Resignation shows how far Starmer has pushed away the left

By Sam Coates, deputy political editor

Andy McDonald was one of those figures from the left of the party who was close to Jeremy Corbyn, but nonetheless made it into Keir Starmer’s shadow cabinet.

I am told he quit without speaking to Keir Starmer.

The particular reason he has decided to stand down now is that in the last 24 hours he says was asked by the Sir Keir’s office to go into a meeting to argue against a national minimum wage of £15 per hour and higher sick pay. He says he simply could not do that.

Sir Keir’s office have yet to comment on that claim.

The resignation comes at a time when the left of the Labour party is feeling under attack. Sir Keir pushed through rule changes at the weekend which were designed to essentially stop the left causing trouble in the future – such as reducing the rights of constituencies to recall MPs and making it much harder for a left wing candidate to get on the ballot of future leadership contests.

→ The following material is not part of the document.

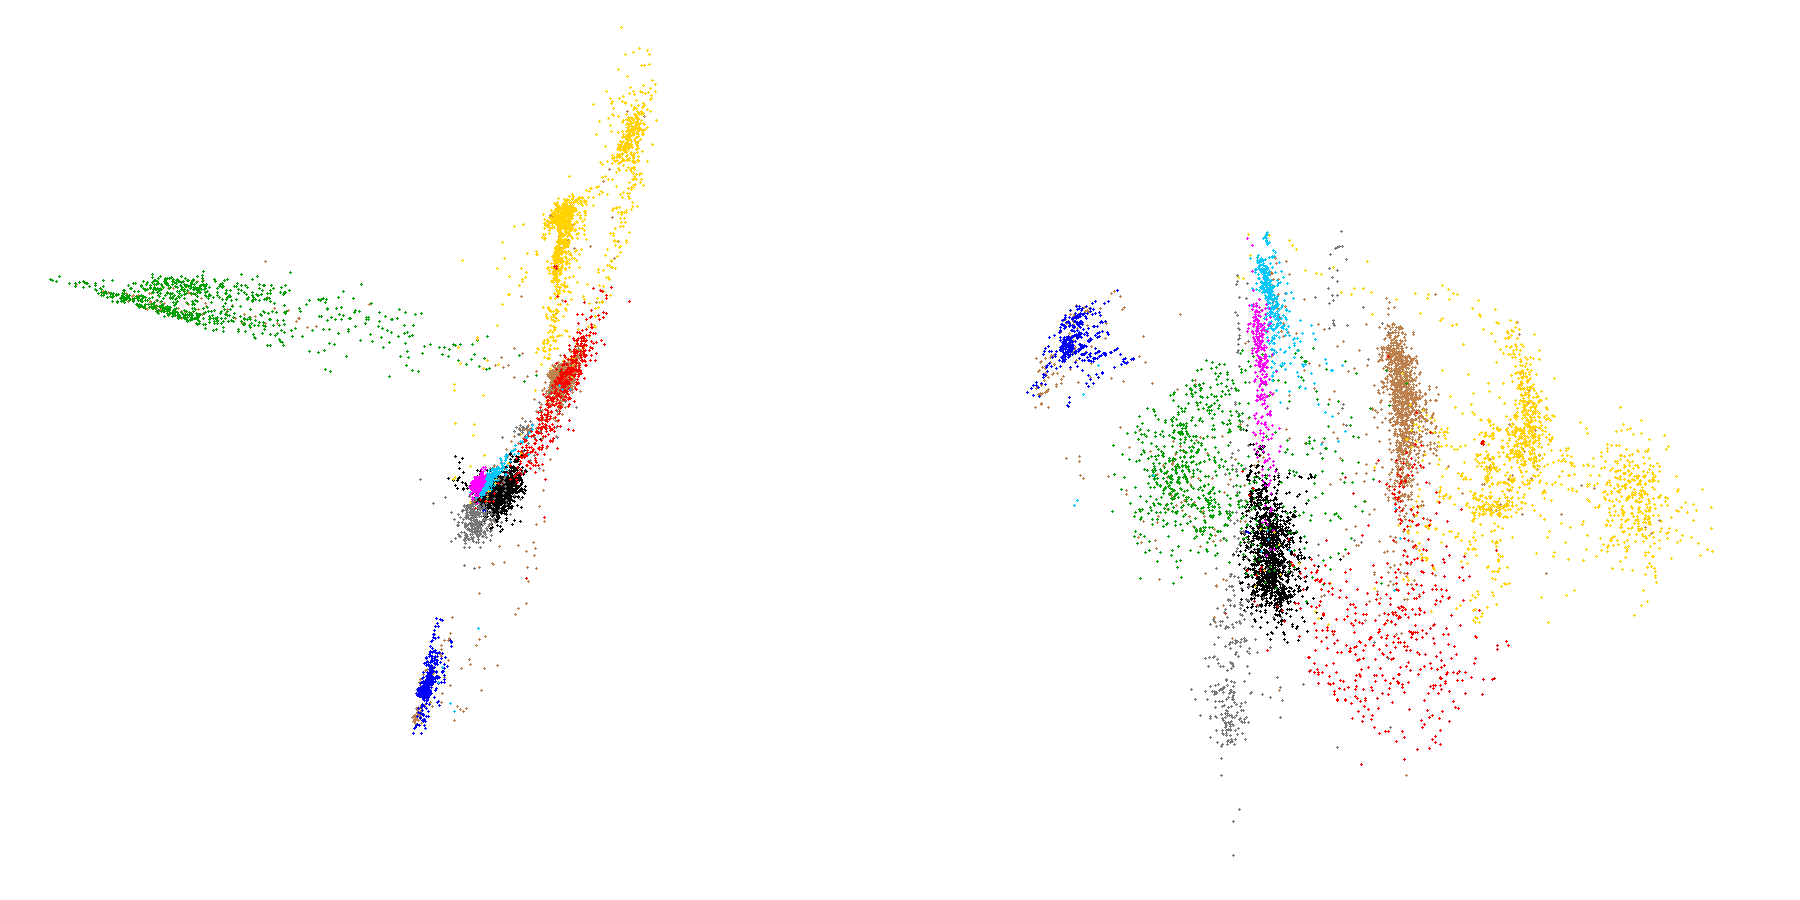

Many on the left feel the Labour leader’s office have been trying to put them into a corner, and there is a lot of unhappiness about being marginalised – given many votes from the left went to Sir Keir in the last leadership election.

Mr McDonald in his resignation letter refers to a series of broken promises. So while the specific reason he chose this moment may have been the issue of a £15 minimum wage, his decision reflects a much wider division.

Labour’s former shadow chancellor John McDonnell, another ally of Mr Corbyn, paid tribute to Mr McDonald’s “terrific” record as a shadow minister.

“He has resigned on a point of principle that workers should have decent pay,” Mr McDonnell posted on Twitter.

Fellow left-wing Labour MP Jon Trickett, who had been the party’s national campaign coordinator under Mr Corbyn’s leadership, tweeted: “We need more working class MPs not fewer.

“There is now a chasm between the Labour Party and the communities we want to represent. It must change.”

Left-wing group Momentum, which grew out of Mr Corbyn’s two successful leadership election campaigns, claimed Mr McDonald’s resignation showed how Sir Keir was “out of touch” with working people.

“Labour has to be the party of working people not bosses,”said Mish Rahman, a member of Labour’s ruling National Executive Committee and Momentum’s National Coordinating Group.

“During the leadership election, it seemed like Starmer understood this – but this resignation proves he does not.”

“By asking a shadow minister to argue against a higher minimum wage and decent sick pay he has demonstrated just how put of touch he is with working people.”

Conservative Party co-chair Oliver Dowden said: “Labour are divided and fighting among themselves. Now they are even resigning during their own party conference!

“Labour’s conference gets more chaotic by the minute. How can people trust them to run the country?”